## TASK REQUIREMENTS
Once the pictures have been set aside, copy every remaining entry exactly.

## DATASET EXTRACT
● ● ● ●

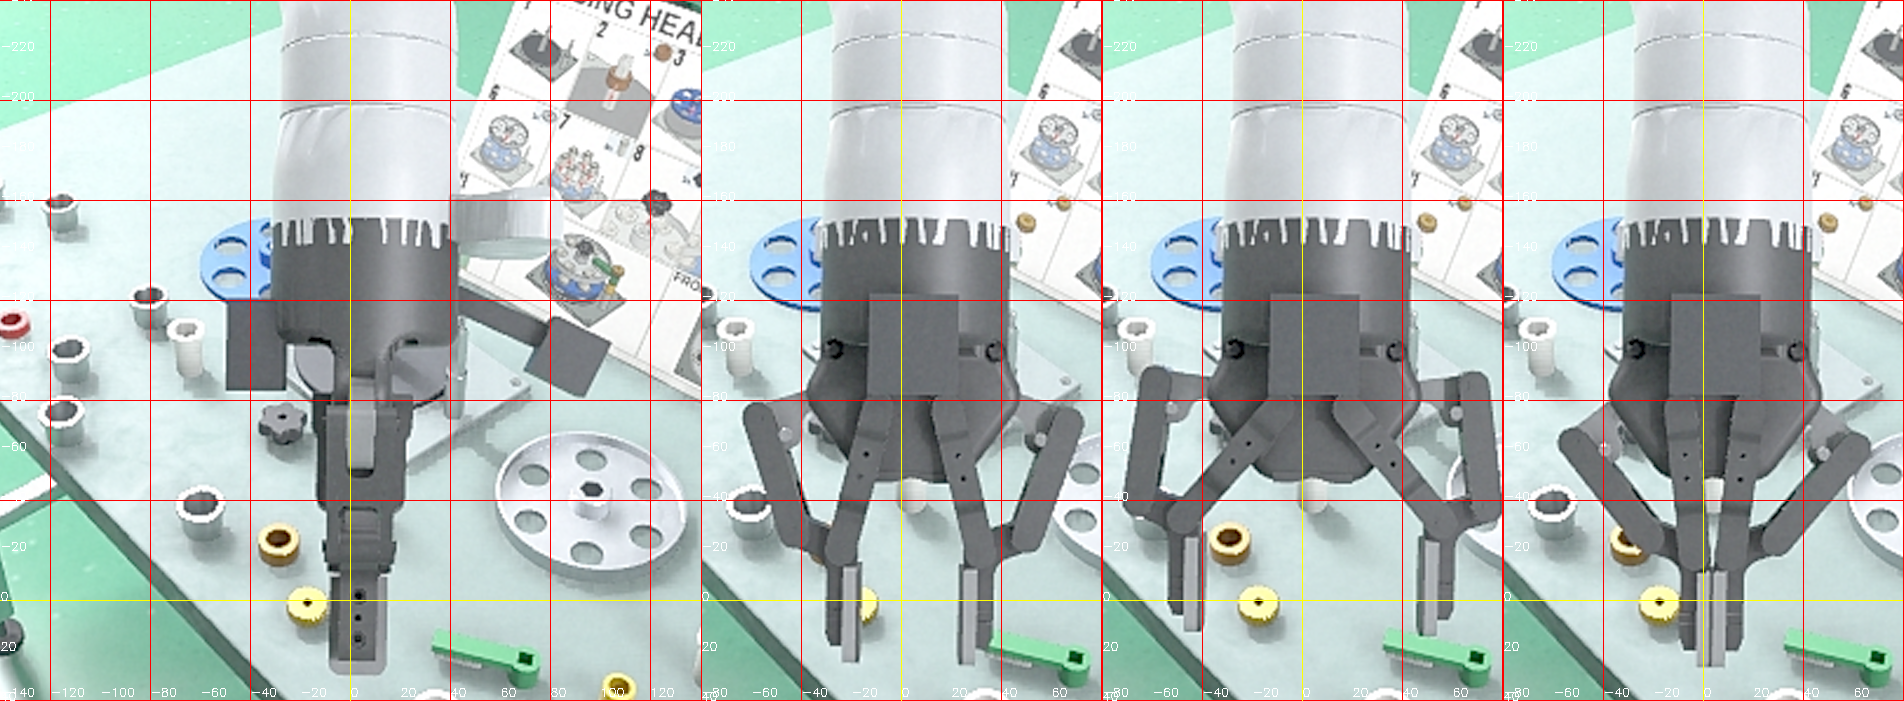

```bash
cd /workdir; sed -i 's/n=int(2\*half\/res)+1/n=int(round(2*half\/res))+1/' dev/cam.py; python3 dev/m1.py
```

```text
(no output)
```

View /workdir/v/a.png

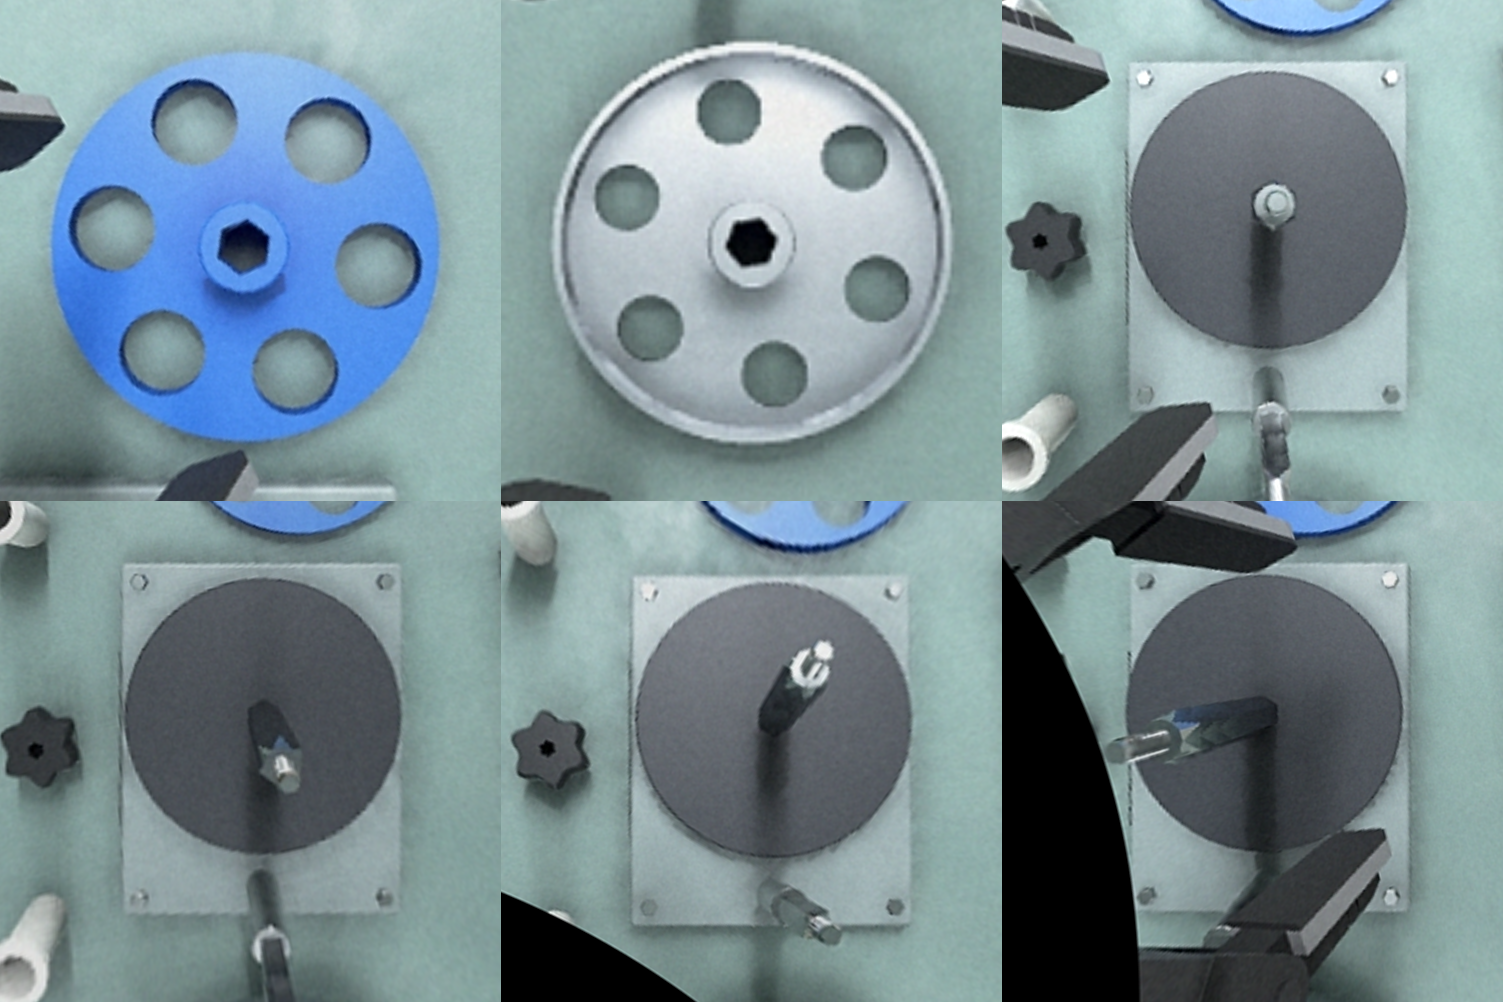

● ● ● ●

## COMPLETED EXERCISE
```bash
cd /workdir; sed -i 's/n=int(2\*half\/res)+1/n=int(round(2*half\/res))+1/' dev/cam.py; python3 dev/m1.py
```

```text
(no output)
```

View /workdir/v/a.png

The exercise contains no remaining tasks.